Submerged utopias of impossible escape

I can’t have been to this specific spot for over 20 years. Possibly not since my doings were still determined by my parents, and before walking up to ‘the Tops’ became more of a wish for transcendence.

In my 20s I’d always stick to the roads which cut through this landscape, because I wanted to reach the other side, with a catatonically-charged wish to find a better world at the other side.

What is weirdest is that I remember this landscape more from the dreamscapes, where exaggerated manifestations of it and recurred ever since.

This may be because these vast moors appear out of nowhere next to a busy commuter link road as if you were still dreaming..

The moors are a realm with their own law, their own foreboding threats and their own illusive promises. They possess that which some people find in the sea, or in the desert. These moors are an ‘out there’ specific to the imagination of Northern industrial towns.

It is so tempting to keep climbing up into them, as if you could meet that other world you feel so desperate for.

I play tricks on myself, to conjure something that transcends a reality I feel so stuck in, trying to see ghosts because everything is present up here only in its absence.

It’s the first time in 29 years I’ve seen a pile of rocks the ruins of buildings demolished to make way for the nearby reservoir. Aged 10 I tried to jump from one to the next, slipping and ending up in hospital with concussion.

I have felt threatened by life, fearful of being myself in a state of happiness from such an early age that my deepest idea of ‘true self’ now pictures itself through sadness and solitude. This is the only place I can feel at peace and safe from the perceived threats imposed, demanding I be more than I felt I could be.

It’s hurt being called negative.
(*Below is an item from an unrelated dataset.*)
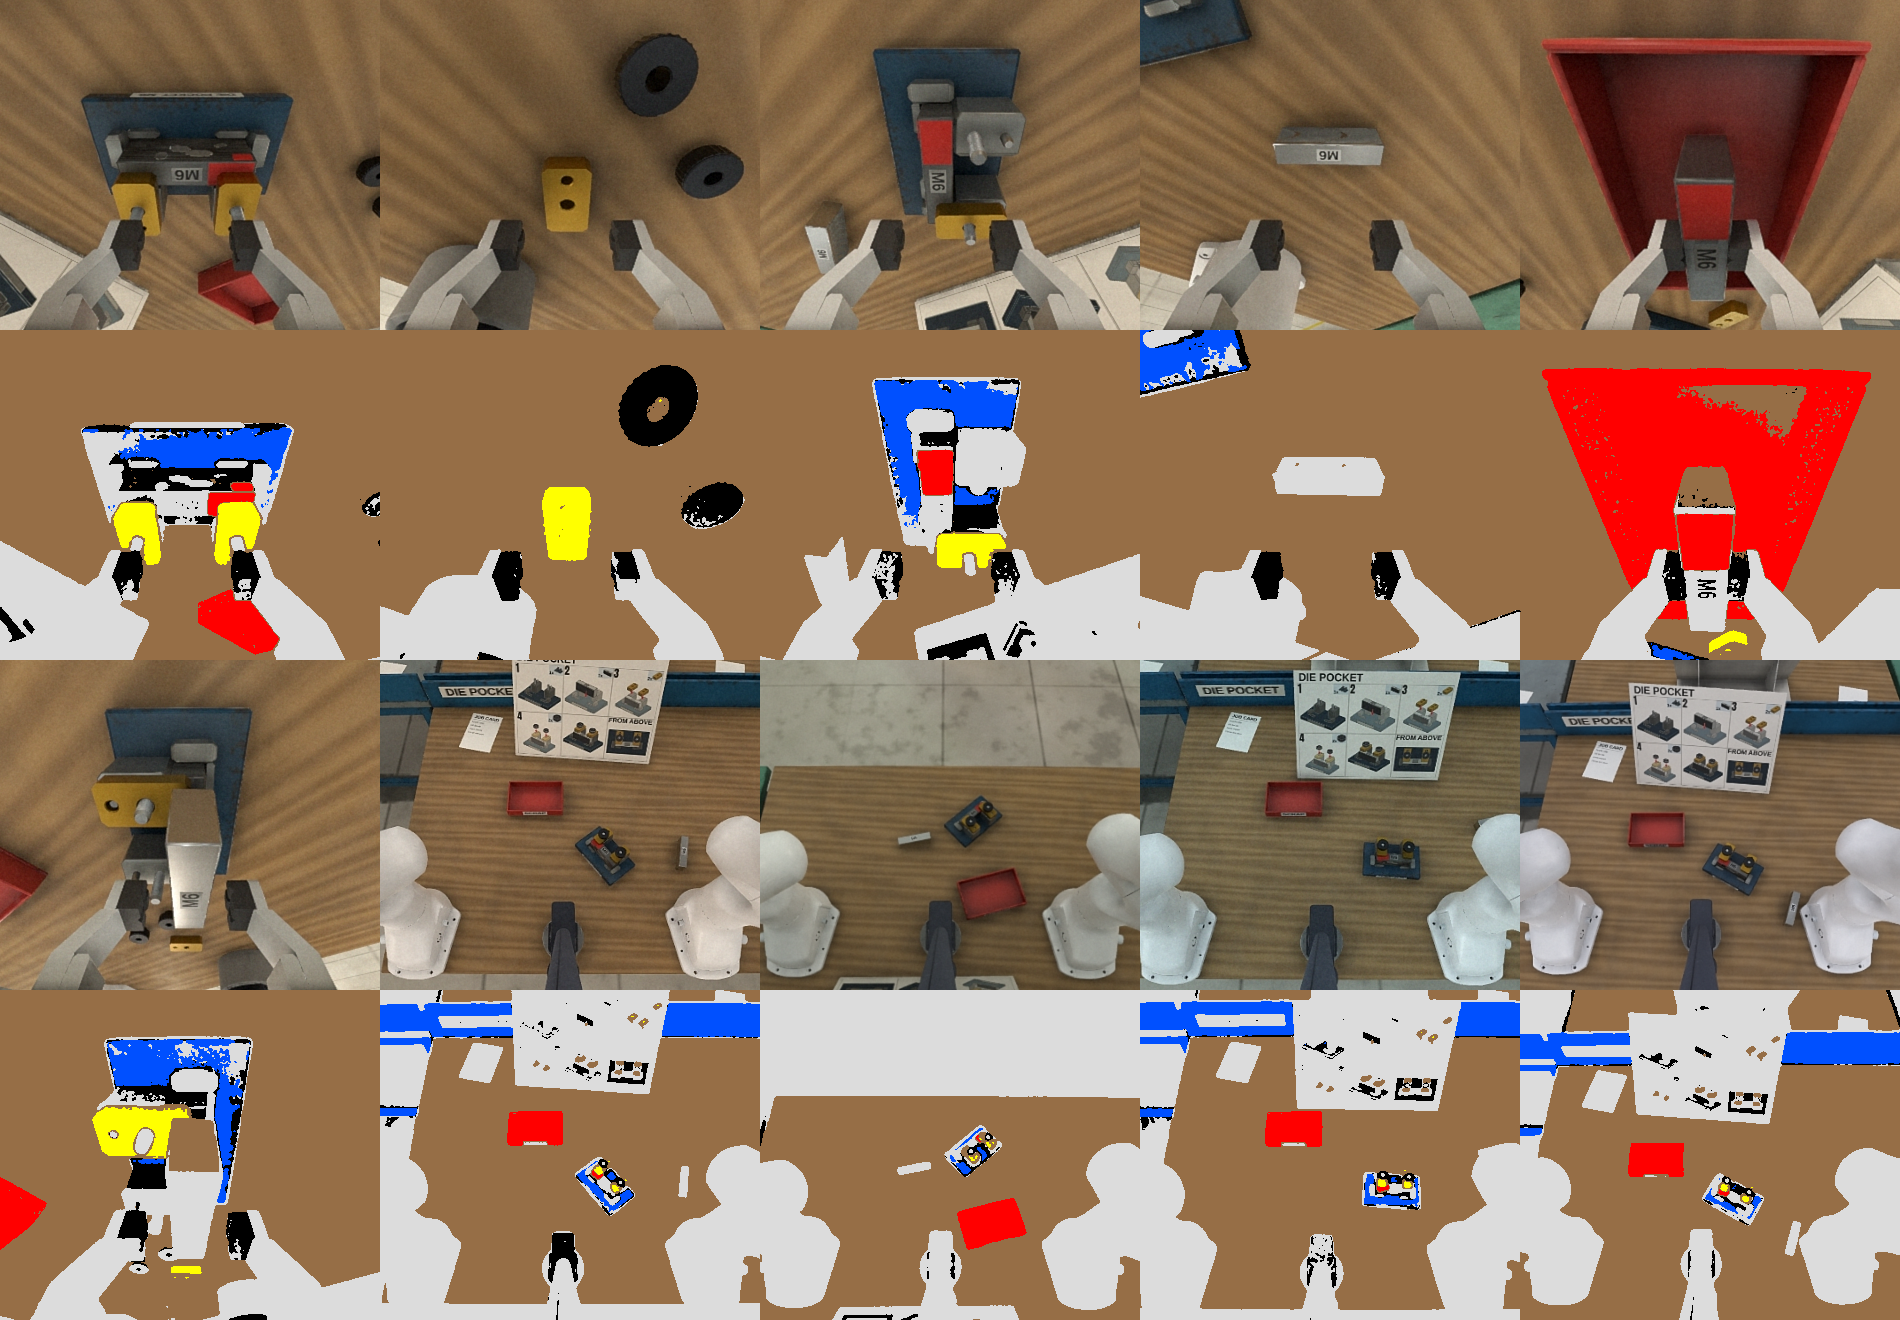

As the colours faded, as pop songs, that would once punctuate the passing of time, and confirm all purpose to it began to disappear, slowly covered up by a grey mass that promised nothing.

I have been living in a state of unaccepted mourning for most of adulthood, as I have watched life pass me by with increasing desperation. Constantly denying it to myself, watching those my age make lives for themselves get younger and younger; denying it fervently in spaces where other middle aged lost souls would gather for the same reason, of being bereft of ideas of where to be and how to be anywhere else. I showed zero empathy to those I share such a shameful kinship with, constantly trying to tell myself I was somehow only a temporarily embarrassed lost soul.

As I reach 40, my instincts are to panic, to put up the old forms of self-defence, as the atmosphere of our post-covid world becomes ever darker and foreboding, with no sign of letting up yet – and we all must still live in that world.

Perhaps with the act of properly mourning, it’s so seductive to think that one can remain frozen in time here, in the poetry afforded to sadness, but not to the twitching humiliating anxiety that defines life ‘down there’. There is a danger of staring for too long into submerged utopias of impossible escape that I am admittedly free to indulge in up there.

There’s so many me’s I want to love and leave behind, but maybe I daren’t.

The child who banged his head in 1994 on these rocks, or the 19 year old, who 20 years ago, returned home from a very similar North Yorks moorland as an anorexic skeleton from University trip on a course I would abandon shortly after, like many things after. A memory that I identify with so much shame, I daren’t say the name of the place to myself.

Dwelling in memories is so easy at the cost of the present, and I’ve done it so much…..

But I won’t beat myself up – I have never known how to be a body in this world.

I wish I could stay here. Walk and walk and find myself in company, company of this world or not. And I wish I could take this, and implement it down there, and find such peace where I usually finding sweat-stained anxiety.